TOLEDO — After several months of planning and discussion, the Toledo City Council fully approved the city’s urban renewal plan after a public hearing, with some final adjustments to accommodate requests from other affected taxing districts.

During the Wednesday, Aug. 25, meeting held via Zoom, the council received a presentation from its urban renewal consultant, Elaine Howard, and considered requests from the Port of Toledo and the Greater Toledo Pool Recreation District to have input on any of the city of Toledo’s urban renewal projects before approving the plan.

Howard began her presentation by stressing that an urban renewal district does not create new taxes and instead reallocates existing taxes from taxing districts in the area. Much of that money will come from regular increases in a property’s assessed value made after the establishment of the districts, which is diverted from the existing tax districts.

“The impact is for the other taxing districts, including the city itself. It does not provide new money, it just diverts funds that would normally go to those districts that come from regular increase to assessed value,” Howard said.

A “frozen” rate is created by a tax assessor to establish what funds will continue to go toward existing taxing districts, while any additional funds from normal property tax increases get diverted to the urban renewal fund.

Howard noted that the process for reassessing a property’s value happens irrespective of the urban renewal district and often comes from property owners making additions to their property, such as renovations or new structures.

For an urban renewal district, rates are usually increased naturally as different projects create infrastructure that facilitate growth in the affected areas. This might include creating fixed assets at businesses in the area, such as a non-removable industrial cooking station in a restaurant; adding infrastructure like solar panels; and other projects.

Two prior discussed urban renewal projects include relocating the city’s public safety office to a new renovated building and renovating city hall. Utility projects, recreation opportunities and pedestrian improvements were also listed as high priorities.

After discussion, the city council addressed the port and pool district’s request by giving them an opportunity to give input on projects during the city’s annual budget meetings. The city will send annual letters to both entities encouraging them to send a representative to the budget committee meetings where they will be able to review any future urban renewal projects. Input was also encouraged during the city’s annual meeting with both districts, though it was noted the budget hearings would be a better time to give input.

The districts will only be able to give input, and the city won’t require their approval to proceed with any projects.

There was some discussion as to whether the plan should be worded to simply include all involved taxing districts, but the council ultimately decided it would be easier to amend the plan in the future to include any districts that wanted to provide input. Additionally, the city will be required to send an annual report to all involved taxing districts.

Toledo City Manager Judy Richter said it might be several years before any input would even be necessary, as the district will need time to generate funding before it can actually begin any projects.

Mayor Rod Cross added, “For some years, especially these first couple years, there won’t be anything because there won’t be any money.” 

The plan was approved by the Lincoln County Board of Commissioners, another affected taxing district, during its Aug. 18 meeting.

The full plan is available as part of the meeting’s agenda packet and can be viewed at https://www.cityoftoledo.org/citycouncil/page/city-council-work-session-public-hearing. Audio of the meeting is also available.

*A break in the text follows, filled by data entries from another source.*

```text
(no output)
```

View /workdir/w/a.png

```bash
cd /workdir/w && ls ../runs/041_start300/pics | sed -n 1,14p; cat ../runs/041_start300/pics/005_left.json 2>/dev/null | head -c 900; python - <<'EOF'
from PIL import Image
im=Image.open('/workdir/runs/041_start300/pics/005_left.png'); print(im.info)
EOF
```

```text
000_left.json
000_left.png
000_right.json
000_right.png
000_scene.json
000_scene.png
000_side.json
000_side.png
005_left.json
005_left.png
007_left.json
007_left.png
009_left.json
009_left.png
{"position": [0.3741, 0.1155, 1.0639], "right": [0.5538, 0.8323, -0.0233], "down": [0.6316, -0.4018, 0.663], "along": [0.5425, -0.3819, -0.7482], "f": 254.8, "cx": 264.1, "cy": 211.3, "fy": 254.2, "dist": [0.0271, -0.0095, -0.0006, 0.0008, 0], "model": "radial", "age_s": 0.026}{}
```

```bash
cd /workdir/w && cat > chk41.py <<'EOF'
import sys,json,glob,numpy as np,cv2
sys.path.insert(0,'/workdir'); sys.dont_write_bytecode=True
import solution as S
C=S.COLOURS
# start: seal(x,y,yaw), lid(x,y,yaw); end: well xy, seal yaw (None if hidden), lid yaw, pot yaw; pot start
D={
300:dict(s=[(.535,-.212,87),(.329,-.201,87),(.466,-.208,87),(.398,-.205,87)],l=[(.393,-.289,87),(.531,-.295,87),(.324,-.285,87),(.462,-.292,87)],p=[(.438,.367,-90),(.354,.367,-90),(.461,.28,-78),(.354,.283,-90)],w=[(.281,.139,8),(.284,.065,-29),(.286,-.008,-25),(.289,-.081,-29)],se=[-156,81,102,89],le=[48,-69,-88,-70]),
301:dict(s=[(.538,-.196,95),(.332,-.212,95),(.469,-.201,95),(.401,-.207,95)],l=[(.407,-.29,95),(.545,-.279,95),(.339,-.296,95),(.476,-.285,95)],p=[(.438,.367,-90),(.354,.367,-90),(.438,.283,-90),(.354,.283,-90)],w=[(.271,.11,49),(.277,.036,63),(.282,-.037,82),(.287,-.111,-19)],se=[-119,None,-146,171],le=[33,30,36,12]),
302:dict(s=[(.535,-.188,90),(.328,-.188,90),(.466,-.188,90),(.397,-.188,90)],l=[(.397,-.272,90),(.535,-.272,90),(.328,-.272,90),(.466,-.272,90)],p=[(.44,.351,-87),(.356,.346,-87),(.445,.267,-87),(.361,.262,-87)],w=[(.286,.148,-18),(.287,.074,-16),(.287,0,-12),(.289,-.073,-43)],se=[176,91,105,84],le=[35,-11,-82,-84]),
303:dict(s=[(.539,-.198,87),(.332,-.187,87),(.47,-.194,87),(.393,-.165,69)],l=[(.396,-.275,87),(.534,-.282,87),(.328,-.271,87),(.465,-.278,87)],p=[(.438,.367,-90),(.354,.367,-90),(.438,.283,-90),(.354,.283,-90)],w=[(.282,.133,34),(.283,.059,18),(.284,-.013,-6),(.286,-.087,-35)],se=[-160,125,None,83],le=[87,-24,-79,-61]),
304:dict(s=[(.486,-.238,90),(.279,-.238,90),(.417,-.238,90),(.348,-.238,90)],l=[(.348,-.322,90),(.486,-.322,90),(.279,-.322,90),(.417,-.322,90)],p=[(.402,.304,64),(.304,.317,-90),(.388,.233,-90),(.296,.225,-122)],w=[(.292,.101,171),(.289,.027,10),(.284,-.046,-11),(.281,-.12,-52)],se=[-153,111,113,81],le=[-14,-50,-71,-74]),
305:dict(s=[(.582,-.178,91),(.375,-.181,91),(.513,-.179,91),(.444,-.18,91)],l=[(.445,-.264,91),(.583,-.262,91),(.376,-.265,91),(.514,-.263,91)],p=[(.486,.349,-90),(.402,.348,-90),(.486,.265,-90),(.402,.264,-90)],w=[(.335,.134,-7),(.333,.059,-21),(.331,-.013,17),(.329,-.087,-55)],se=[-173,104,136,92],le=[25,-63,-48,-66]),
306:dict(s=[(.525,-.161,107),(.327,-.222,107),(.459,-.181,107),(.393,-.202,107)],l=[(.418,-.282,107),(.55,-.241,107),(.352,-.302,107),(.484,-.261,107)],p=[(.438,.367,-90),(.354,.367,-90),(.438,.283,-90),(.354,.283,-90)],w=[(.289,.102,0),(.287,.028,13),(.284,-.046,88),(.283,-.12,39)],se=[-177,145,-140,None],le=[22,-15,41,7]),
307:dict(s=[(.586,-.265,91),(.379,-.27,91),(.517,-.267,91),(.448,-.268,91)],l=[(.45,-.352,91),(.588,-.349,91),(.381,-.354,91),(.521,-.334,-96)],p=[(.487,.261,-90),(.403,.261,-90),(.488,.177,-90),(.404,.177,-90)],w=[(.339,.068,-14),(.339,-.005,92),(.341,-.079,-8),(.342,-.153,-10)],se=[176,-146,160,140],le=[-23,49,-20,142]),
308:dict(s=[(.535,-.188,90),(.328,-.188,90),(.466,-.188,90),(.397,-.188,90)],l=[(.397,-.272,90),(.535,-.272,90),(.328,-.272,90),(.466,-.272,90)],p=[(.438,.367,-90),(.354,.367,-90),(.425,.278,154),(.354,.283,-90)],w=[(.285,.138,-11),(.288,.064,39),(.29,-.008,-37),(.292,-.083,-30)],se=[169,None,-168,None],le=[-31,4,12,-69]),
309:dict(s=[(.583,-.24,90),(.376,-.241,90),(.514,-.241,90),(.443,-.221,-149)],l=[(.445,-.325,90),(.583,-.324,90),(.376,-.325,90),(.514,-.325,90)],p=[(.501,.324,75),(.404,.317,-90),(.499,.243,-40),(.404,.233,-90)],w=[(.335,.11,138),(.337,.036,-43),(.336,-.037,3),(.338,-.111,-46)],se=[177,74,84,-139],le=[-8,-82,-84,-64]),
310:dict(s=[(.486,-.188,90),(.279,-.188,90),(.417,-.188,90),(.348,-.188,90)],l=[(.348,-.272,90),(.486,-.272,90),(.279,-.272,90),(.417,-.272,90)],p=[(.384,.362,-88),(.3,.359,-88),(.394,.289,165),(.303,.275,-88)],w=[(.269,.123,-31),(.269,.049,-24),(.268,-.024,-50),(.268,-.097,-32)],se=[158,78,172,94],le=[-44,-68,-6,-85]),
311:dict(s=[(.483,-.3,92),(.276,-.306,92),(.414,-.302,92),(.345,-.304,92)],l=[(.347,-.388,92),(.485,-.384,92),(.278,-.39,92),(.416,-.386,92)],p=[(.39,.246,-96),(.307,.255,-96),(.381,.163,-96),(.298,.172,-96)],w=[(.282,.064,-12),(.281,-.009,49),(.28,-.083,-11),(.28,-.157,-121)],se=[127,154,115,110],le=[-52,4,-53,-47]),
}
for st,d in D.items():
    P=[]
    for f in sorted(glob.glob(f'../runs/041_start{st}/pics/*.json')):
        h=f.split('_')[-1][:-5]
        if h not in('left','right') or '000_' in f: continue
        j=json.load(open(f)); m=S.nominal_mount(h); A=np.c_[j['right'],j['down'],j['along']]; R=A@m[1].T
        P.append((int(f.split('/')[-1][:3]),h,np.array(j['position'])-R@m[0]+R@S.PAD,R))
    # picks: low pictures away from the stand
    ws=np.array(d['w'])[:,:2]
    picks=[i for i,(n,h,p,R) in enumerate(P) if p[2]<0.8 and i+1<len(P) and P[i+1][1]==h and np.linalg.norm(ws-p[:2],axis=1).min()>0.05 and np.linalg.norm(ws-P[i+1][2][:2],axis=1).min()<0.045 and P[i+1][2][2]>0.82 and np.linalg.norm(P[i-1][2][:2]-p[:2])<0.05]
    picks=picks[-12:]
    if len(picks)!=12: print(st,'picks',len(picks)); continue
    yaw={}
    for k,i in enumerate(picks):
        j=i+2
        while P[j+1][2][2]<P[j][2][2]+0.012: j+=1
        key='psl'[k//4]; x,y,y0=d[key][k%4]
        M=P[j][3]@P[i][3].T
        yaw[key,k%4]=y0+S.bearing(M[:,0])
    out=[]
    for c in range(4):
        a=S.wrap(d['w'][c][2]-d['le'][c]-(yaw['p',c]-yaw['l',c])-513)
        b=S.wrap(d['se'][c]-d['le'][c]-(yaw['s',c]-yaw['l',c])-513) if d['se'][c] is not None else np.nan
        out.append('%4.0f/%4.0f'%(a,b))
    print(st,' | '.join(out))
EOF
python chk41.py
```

Other notable items from the work session:

• The council received a presentation from Don Thomason, vice president of sales for Sustainable Renewable Energy Utility Systems (SREUS), a company that is developing water treatment systems that will create drinkable water and electricity from sewage, biofuel, oil wastewater and other toxic materials.

Following the presentation, the council came to a consensus to pursue federal and state funds to bring such a system to Toledo, as well as look into the prospect of Toledo becoming home to a manufacturing site to develop such systems for other cities.

More information about SREUS is available on the company’s website at https://sreusenergy.com/about-us.

• The council authorized a $57,000 expenditure to help purchase a Dodge Durango to serve as a patrol car at the Toledo Police Department. 

• The council authorized city staff to seek grant funding for a housing needs analysis for the city.